In the pitches I have seen, usually both are present. The case is made for the customer targets that can establish a reasonable sales cycle along with a market with the need that will sustain growth for years to come.
I completely agree with the concept that you must target the customer rather than the market. If you clearly define who your target customer is, you can more clearly define their characteristics which makes it easier to put your products or services in front of them. Your market is made up of these individual customers whose needs you better understand than if you approached them from the top down.
PS: what if you would go to the extrem and reword all your text from a true customer’s perspective? E.g. its not the company to target the customer but the customer is selecting the company to give value to the company’s product by using it? The customer allowing the product to deliver its service? Rather than a customer market, isn’t it a market of companies that a customer can choose from? …
Guido, an excellent fresh point of view. I just use this method for a project with students. We want to know everything about the supply process of mail-ordered goods. Traditionally, that is called delivery but from a customer perspective that is a supply process.

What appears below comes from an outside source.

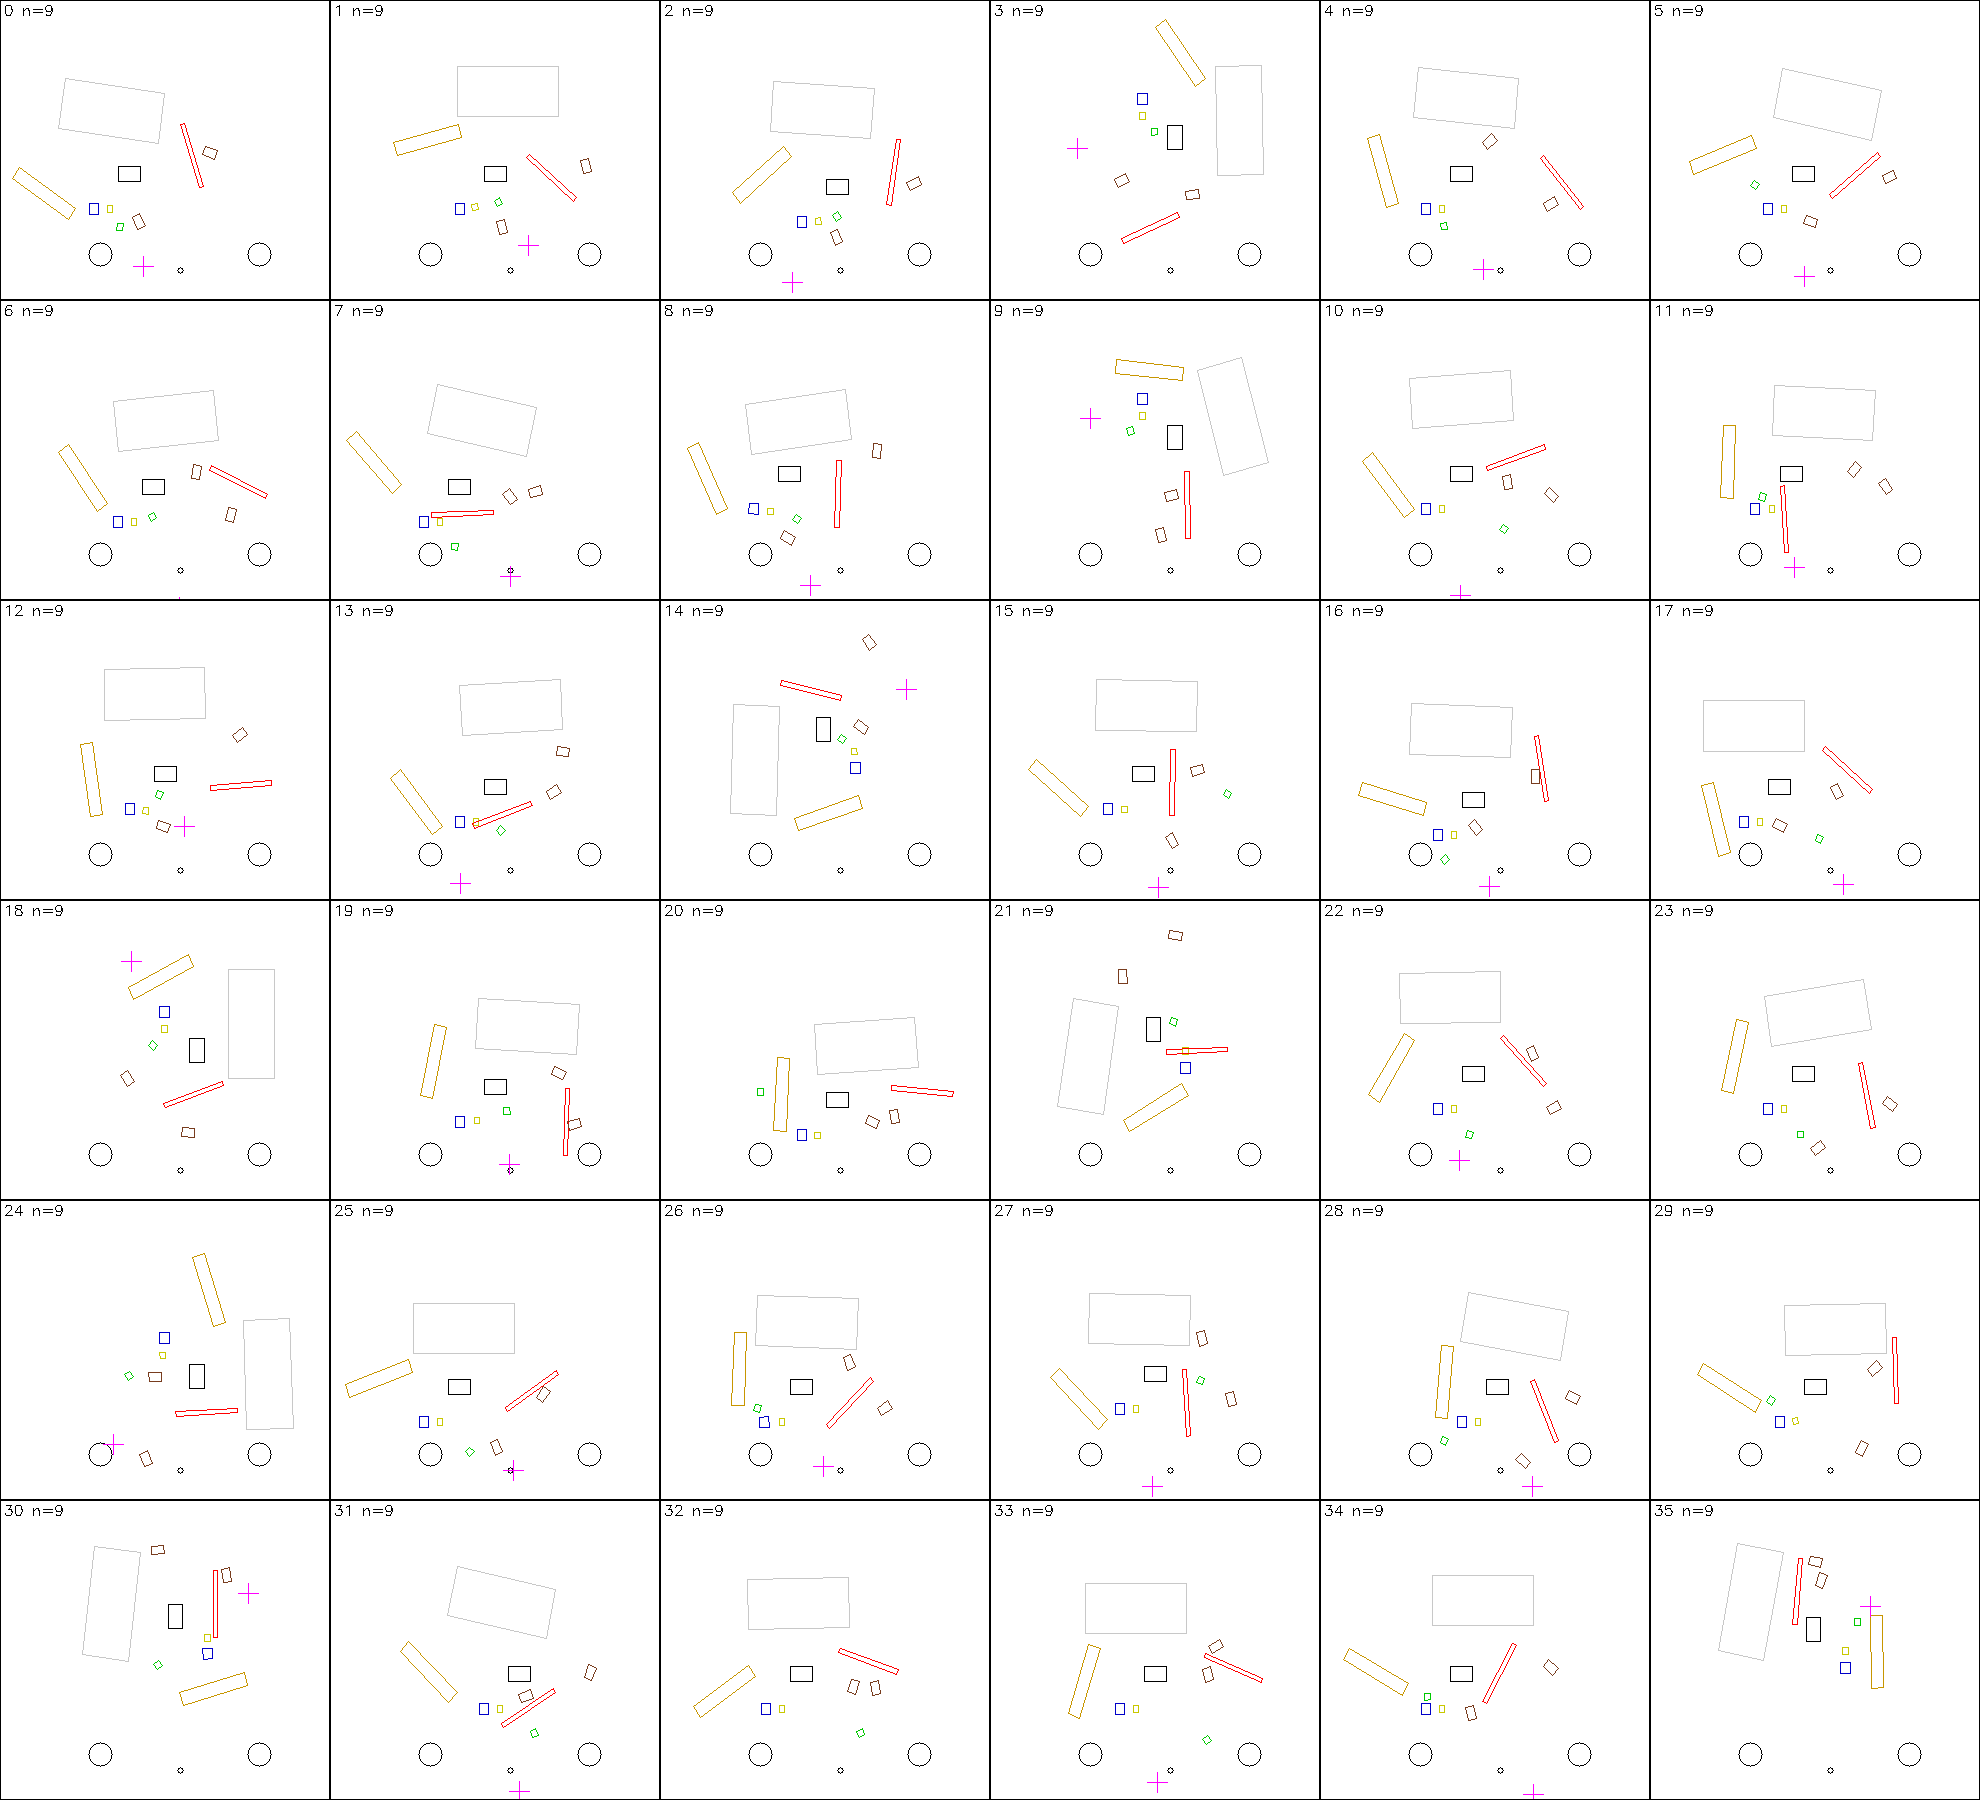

Hi Patrick, what a coincident. Wasn’t aware that you are into Business Modell innovation. I just prepared a series of lectures on customer orientation when I saw your FB post.
I had plans to letting students work with the “canvas” but will now have a discussion on a insightfull paper of Gummesson on Balanced Centricity. I like their “Nordic School” i.e. network perspective and service dominant logic. Look forward to seeing you again one day.
mu gut feeling say that there is a difference between industry (push approach) and markets (demand approach), in particular if we define markets based upon jobs-to-be-done.
For all who like the discussion, a vivid discussion is going on at a linkedin group on business model generation http://lnkd.in/QfGzXd
@Erwin, that is a good differentiation between markets (push) and demand (pull).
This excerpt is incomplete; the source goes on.